BONDADES
En el hospital, más en estos tiempos de Covid, la existencia está en carne viva. Cualquier alivio es bienvenido
DESDE dentro de un hospital, la vida se contempla de manera mucho más nítida. Tanto como subido a las atracciones de feria, quizá porque en ellos se expresan emociones puras: el dolor en uno y el gozo en la otra. En el hospital, más en estos tiempos, la existencia está en carne viva. Y dolorida. Cualquier alivio es bienvenido, por insignificante que parezca: los enfermos están solos en su sufrimiento; los familiares están desprovistos hasta del título que mejor expresa la compasión: dejan de acompañar; y los sanitarios se sienten aislados en su combate. Todo está descarnado, como una fractura abierta por la que supuran el aislamiento, la frialdad, la vulnerabilidad llevadas al extremo.
Pasé el miércoles casi entero en el hospital junto a alguien necesitada de que le devolvieran la salud. A la habitual hostilidad de un medio tan artificial como una sala de hospital hay que sumar la incomodidad de las medidas de prevención del coronavirus: el alejamiento físico, la mascarilla, la prevención con que limitamos los movimientos naturales, la contención en el gesto, la dificultad de captar los mensajes no verbales en la expresión del rictus con el embozo, la imposibilidad de sentir el cálido abrazo de ánimo o el apretón de manos que confiere energía para aguantar el tipo… Todo conspiraba contra la humanidad en un ambiente tan frío y despersonalizado.
Pero lo que encontré fue una extraordinaria colección de personas dispuestas a añadir al cumplimiento de su estricto desempeño profesional un esfuerzo por superar todas esas limitaciones a base de bondad. Cada uno a su manera, claro está.
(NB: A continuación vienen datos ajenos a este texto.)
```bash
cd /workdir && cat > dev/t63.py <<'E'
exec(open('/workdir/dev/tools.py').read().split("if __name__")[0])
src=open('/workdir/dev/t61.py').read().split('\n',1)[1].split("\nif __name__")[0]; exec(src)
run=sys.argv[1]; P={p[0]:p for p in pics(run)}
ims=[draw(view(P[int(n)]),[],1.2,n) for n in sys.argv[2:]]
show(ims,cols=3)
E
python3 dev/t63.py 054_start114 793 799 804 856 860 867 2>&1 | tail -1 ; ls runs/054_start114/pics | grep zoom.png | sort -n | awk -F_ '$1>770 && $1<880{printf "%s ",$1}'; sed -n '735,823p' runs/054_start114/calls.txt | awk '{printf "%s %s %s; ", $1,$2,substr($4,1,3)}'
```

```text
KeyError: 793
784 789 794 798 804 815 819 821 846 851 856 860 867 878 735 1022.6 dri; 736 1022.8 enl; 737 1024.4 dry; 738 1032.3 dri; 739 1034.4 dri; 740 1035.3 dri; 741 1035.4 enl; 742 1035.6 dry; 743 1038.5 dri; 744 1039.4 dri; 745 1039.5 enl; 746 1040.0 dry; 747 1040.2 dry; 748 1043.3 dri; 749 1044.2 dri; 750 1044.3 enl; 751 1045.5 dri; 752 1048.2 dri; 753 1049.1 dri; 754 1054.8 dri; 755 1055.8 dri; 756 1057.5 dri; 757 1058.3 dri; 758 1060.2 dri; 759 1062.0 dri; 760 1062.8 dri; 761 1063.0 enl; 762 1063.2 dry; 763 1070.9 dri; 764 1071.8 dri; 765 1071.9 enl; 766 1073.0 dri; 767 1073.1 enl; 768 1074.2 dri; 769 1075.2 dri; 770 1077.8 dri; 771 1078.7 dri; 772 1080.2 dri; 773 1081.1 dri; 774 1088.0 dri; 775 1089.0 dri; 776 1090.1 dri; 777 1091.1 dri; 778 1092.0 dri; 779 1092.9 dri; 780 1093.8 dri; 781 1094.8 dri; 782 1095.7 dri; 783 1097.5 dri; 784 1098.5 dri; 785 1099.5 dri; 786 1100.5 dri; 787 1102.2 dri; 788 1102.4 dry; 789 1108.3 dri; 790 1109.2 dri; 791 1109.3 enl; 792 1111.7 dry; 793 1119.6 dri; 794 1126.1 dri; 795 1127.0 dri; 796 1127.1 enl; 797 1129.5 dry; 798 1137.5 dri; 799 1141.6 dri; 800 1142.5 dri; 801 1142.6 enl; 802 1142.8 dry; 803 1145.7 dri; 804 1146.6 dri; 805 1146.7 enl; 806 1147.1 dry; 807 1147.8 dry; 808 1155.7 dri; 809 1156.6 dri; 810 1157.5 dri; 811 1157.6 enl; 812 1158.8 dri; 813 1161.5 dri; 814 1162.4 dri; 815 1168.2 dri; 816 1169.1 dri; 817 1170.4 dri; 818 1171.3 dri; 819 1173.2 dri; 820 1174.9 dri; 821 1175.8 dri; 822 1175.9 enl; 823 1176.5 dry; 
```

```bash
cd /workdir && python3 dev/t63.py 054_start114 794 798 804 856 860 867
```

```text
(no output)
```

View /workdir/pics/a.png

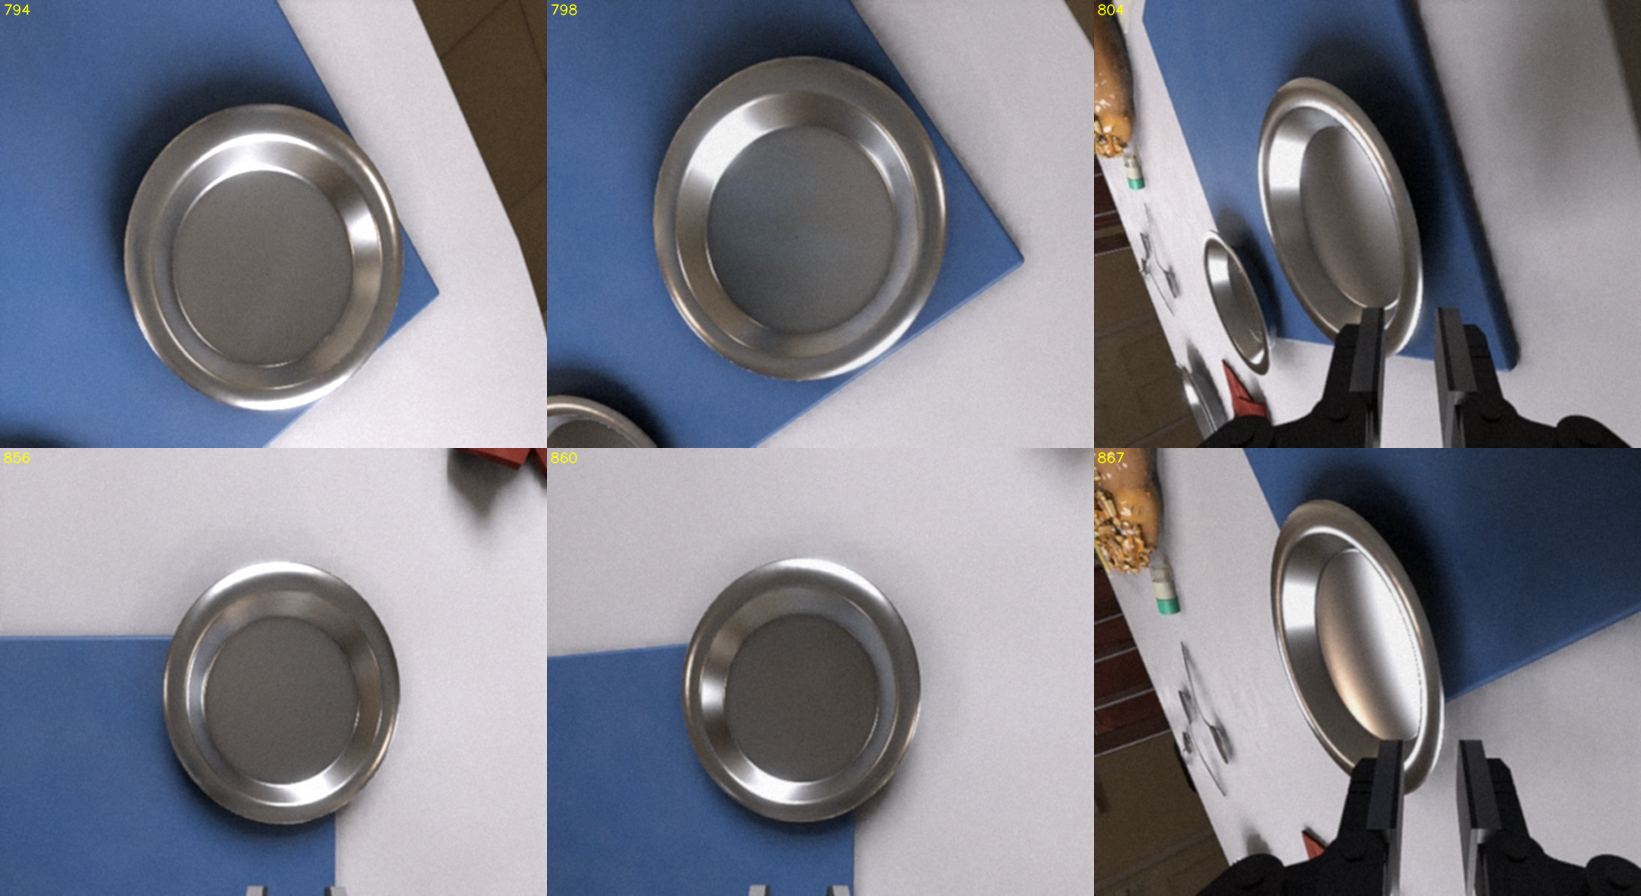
Empezando por la técnica que dedica su tiempo a abrigar con las palabras y pasando por el enfermero locuaz y alborotador que arranca sonrisas, la callada que tiene siempre un vocativo dulce como la miel, el celador que revisa en la historia clínica el nombre para dirigirse al enfermo, el especialista que sabe hacerse cómplice, la enfermera que se desvive por procurar comodidad, la administrativa que solicita con amabilidad la documentación sin perdonarle la vida a quien se acerca temeroso a la ventanilla, la telefonista que se hace cargo de la impaciencia, hasta el técnico de ambulancia un punto fanfarrón que se jacta de vencer obstáculos con antelación.
De vuelta en casa, pasada la una de la madrugada, en la soledad de la cocina repasé mentalmente la cantidad de personas que nos habían ayudado ese día. De corazón. Sin estar obligados por ningún convenio laboral. En la pantalla del teléfono, chisporroteaban las noticias sobre aprovechados que se habían saltado la cola para vacunarse. En ese momento comprendí que mi día entre lancetas se me había regalado para que en algún rincón del periódico se hablara, en cambio, de toda esa gente bondadosa que cuida de los demás.